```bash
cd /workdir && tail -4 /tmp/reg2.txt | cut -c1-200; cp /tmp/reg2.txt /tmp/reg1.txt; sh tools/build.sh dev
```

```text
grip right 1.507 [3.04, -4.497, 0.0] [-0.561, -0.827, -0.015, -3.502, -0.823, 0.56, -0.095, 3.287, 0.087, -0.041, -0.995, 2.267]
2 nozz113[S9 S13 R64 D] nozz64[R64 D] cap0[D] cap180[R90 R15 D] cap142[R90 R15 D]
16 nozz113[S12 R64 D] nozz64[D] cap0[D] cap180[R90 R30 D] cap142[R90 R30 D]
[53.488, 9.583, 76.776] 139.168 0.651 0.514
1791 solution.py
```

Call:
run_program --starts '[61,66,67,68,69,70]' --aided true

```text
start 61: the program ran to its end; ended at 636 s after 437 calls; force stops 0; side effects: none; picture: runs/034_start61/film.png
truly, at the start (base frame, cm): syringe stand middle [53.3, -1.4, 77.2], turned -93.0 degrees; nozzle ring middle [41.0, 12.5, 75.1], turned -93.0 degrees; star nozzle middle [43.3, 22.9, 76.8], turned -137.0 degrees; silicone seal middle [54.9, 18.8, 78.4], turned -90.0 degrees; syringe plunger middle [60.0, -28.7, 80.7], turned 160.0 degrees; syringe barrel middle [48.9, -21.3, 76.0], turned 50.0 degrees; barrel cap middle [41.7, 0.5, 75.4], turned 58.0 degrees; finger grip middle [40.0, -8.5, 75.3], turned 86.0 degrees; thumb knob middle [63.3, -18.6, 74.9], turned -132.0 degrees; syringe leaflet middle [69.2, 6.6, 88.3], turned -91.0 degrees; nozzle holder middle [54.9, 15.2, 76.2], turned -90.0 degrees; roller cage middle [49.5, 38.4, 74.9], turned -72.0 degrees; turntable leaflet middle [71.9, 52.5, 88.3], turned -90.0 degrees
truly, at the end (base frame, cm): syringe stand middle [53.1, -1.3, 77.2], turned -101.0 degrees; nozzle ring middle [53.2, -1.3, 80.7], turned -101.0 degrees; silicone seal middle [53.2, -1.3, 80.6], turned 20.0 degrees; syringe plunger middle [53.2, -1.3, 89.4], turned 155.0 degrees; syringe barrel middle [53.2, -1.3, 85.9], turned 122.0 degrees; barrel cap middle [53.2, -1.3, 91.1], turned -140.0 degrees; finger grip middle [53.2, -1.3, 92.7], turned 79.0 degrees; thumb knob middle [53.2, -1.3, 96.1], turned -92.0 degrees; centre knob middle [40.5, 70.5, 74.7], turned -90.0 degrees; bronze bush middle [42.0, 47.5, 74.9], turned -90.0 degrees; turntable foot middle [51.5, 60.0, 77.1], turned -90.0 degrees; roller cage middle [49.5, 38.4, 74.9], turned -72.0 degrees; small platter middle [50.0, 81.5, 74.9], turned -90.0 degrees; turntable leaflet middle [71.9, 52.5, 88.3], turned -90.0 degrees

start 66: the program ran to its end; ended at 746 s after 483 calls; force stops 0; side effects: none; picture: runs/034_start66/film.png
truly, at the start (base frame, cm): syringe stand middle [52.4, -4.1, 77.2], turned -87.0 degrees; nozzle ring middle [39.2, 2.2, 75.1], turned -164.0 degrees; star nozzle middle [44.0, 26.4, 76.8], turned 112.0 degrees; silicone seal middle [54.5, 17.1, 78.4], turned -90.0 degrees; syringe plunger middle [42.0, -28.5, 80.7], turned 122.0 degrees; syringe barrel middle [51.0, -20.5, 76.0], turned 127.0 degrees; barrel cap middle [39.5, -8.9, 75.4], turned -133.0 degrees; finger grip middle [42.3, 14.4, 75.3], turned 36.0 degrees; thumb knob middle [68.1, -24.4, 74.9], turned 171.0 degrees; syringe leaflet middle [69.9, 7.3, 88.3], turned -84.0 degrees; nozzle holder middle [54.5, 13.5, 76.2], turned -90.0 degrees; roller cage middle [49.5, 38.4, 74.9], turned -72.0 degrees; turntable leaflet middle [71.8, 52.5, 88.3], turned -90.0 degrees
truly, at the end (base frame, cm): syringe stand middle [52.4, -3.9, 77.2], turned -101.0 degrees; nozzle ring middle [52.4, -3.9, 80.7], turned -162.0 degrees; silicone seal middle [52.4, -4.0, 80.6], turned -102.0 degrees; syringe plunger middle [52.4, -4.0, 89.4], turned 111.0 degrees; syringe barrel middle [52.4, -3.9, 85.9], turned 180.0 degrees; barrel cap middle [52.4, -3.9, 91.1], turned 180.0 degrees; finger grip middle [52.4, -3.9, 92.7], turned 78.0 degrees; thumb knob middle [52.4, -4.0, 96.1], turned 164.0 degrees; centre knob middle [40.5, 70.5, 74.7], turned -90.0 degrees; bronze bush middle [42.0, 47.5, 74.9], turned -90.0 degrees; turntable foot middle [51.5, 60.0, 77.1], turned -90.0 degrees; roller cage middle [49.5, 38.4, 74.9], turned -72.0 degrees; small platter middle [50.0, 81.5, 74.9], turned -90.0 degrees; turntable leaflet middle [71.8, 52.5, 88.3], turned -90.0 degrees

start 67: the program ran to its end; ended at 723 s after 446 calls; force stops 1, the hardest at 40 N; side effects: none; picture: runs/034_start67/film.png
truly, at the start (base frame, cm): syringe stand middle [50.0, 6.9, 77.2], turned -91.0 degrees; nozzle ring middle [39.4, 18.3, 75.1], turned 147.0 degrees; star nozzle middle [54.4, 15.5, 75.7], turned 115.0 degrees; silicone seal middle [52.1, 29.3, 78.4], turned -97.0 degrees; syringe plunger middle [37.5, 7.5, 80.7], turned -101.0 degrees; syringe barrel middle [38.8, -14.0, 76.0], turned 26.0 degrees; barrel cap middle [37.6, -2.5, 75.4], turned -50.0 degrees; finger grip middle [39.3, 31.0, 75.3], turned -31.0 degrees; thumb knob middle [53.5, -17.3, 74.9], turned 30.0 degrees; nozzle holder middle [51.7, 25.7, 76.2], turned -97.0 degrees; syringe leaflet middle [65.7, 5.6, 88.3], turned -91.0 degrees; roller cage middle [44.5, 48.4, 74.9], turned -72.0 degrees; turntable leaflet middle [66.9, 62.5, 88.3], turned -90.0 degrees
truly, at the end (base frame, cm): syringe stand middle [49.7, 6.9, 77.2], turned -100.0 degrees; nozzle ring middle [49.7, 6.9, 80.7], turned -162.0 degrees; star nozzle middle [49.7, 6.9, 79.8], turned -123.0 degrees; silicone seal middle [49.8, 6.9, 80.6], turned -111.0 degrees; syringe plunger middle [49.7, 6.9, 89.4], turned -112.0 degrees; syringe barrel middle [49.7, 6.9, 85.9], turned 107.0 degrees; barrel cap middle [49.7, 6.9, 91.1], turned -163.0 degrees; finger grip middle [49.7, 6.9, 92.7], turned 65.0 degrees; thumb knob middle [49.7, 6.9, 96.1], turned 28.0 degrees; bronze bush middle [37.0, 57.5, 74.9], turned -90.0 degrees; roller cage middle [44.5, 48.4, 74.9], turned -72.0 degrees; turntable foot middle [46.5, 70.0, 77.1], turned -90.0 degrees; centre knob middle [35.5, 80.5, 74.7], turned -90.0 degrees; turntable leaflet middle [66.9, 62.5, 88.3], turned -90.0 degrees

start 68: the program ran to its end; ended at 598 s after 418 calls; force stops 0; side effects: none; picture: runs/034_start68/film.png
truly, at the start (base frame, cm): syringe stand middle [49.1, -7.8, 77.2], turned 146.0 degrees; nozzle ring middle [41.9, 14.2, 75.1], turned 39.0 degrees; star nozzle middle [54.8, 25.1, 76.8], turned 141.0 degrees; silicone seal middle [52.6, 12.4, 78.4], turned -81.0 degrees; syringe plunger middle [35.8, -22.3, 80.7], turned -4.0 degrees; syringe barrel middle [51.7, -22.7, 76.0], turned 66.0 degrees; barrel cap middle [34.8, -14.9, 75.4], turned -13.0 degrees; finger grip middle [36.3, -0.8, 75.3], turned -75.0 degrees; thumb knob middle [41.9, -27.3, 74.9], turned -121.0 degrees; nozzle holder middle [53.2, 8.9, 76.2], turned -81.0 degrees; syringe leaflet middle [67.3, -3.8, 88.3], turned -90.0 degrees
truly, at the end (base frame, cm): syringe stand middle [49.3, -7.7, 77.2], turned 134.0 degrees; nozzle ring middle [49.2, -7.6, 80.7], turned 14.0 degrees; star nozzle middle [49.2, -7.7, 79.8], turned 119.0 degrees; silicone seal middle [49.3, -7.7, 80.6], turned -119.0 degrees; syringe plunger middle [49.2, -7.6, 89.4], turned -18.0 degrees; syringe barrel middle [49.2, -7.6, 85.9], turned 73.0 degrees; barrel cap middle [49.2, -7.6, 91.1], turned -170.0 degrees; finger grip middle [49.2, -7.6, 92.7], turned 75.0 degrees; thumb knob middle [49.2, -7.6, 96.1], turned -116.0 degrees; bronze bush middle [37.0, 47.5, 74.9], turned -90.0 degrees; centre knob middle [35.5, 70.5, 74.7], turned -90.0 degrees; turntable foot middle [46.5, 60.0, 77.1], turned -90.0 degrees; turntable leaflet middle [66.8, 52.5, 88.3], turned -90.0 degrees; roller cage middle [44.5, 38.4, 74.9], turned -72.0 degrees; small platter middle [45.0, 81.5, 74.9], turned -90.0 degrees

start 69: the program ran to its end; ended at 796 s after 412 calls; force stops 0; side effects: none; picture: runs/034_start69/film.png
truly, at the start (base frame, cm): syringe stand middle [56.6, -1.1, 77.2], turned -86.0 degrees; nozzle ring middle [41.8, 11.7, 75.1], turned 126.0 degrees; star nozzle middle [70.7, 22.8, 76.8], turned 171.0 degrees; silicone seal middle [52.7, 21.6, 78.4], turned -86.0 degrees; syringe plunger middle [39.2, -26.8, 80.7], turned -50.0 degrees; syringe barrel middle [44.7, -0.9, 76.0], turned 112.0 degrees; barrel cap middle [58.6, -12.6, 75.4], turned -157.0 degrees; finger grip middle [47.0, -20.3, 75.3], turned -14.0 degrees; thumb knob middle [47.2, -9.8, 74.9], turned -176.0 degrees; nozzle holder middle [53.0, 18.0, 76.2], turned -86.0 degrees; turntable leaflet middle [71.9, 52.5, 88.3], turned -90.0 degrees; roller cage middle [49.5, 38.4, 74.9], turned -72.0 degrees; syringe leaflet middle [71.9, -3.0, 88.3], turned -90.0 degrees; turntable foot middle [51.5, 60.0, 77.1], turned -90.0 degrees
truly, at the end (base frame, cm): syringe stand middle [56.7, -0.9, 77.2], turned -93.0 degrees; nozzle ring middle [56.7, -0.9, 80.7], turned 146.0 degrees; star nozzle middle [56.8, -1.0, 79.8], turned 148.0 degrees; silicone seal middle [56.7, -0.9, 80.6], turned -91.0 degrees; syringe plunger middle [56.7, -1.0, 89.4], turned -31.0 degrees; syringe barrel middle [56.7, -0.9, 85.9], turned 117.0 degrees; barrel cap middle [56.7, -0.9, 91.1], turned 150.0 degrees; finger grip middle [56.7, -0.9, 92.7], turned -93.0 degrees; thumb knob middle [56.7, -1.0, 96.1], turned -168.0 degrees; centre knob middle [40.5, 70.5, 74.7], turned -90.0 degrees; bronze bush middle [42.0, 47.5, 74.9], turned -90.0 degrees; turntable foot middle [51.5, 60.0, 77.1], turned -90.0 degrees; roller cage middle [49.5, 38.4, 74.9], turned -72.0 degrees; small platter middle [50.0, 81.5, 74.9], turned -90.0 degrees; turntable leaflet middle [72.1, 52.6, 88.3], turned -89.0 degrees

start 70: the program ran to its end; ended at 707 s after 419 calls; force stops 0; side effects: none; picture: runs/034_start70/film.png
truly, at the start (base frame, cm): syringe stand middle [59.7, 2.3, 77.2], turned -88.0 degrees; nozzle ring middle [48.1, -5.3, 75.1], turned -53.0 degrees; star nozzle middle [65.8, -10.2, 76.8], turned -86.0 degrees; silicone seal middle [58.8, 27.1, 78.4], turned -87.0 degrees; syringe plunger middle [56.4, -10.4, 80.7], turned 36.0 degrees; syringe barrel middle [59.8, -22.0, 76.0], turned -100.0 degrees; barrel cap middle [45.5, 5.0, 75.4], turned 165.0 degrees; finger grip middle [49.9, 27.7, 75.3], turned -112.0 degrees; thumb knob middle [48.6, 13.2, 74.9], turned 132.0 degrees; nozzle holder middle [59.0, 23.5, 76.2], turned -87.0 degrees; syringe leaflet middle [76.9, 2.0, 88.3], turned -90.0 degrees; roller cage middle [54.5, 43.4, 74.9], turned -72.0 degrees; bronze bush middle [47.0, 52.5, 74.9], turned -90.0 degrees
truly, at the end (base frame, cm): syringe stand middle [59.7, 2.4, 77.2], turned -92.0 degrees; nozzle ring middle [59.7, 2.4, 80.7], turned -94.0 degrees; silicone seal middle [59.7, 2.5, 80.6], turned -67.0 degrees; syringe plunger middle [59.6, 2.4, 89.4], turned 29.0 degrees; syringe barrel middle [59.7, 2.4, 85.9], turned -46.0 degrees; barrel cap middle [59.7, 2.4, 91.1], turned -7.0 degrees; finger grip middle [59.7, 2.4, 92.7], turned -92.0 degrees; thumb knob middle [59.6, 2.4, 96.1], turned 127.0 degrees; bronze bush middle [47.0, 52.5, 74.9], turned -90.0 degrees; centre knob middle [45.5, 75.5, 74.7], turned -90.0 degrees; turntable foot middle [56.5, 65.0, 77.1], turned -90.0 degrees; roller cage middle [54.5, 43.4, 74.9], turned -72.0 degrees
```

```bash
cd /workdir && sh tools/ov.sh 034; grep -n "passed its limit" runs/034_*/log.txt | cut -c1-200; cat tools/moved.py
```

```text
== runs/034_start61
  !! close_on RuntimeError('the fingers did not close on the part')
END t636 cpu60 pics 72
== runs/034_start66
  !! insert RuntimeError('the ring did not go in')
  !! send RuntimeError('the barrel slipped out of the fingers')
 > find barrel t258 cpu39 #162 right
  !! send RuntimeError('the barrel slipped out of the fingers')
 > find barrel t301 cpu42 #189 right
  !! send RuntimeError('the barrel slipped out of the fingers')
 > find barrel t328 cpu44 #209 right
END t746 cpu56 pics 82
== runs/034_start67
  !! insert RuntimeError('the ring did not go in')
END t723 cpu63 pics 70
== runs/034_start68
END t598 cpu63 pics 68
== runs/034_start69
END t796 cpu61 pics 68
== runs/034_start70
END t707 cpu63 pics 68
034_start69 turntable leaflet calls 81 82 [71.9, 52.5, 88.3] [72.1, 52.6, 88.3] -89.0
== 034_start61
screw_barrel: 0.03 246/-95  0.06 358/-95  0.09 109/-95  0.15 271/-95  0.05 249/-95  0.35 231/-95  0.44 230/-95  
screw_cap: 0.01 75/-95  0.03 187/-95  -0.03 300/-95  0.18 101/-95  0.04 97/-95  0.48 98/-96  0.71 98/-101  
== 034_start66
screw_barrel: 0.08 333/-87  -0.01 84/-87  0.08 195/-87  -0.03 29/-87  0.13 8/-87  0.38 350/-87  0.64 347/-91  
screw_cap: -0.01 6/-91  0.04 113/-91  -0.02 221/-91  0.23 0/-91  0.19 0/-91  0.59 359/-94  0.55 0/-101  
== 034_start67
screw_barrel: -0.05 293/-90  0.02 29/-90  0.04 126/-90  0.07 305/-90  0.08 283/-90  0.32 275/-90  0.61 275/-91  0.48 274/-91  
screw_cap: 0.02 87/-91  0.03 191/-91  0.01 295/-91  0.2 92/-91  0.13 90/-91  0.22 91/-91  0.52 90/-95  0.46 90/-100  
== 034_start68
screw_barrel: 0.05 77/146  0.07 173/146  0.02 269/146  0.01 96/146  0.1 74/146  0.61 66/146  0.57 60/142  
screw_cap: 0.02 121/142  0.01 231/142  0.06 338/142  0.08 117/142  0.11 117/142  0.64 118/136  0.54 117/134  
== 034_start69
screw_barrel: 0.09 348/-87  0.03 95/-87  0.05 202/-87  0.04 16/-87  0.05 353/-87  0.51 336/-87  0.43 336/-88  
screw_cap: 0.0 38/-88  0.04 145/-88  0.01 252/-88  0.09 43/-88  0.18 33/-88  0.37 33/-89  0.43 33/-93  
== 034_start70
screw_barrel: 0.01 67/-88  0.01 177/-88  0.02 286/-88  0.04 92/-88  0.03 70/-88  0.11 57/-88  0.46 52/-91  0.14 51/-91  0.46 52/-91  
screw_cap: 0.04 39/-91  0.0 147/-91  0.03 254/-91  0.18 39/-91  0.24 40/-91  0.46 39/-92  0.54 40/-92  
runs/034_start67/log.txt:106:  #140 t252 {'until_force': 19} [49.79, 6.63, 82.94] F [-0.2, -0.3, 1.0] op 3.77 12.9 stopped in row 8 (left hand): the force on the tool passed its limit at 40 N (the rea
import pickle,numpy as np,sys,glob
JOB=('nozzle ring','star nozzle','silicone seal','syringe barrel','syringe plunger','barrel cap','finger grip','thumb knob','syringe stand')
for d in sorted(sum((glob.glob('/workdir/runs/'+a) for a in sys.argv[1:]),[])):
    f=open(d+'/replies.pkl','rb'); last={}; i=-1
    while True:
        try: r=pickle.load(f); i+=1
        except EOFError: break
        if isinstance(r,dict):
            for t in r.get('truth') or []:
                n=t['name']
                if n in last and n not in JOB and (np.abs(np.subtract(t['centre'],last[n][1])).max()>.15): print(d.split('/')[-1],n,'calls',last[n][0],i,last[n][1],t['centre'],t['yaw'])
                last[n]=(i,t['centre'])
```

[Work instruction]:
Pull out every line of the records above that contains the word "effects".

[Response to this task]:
start 61: the program ran to its end; ended at 636 s after 437 calls; force stops 0; side effects: none; picture: runs/034_start61/film.png
start 66: the program ran to its end; ended at 746 s after 483 calls; force stops 0; side effects: none; picture: runs/034_start66/film.png
start 67: the program ran to its end; ended at 723 s after 446 calls; force stops 1, the hardest at 40 N; side effects: none; picture: runs/034_start67/film.png
start 68: the program ran to its end; ended at 598 s after 418 calls; force stops 0; side effects: none; picture: runs/034_start68/film.png
start 69: the program ran to its end; ended at 796 s after 412 calls; force stops 0; side effects: none; picture: runs/034_start69/film.png
start 70: the program ran to its end; ended at 707 s after 419 calls; force stops 0; side effects: none; picture: runs/034_start70/film.png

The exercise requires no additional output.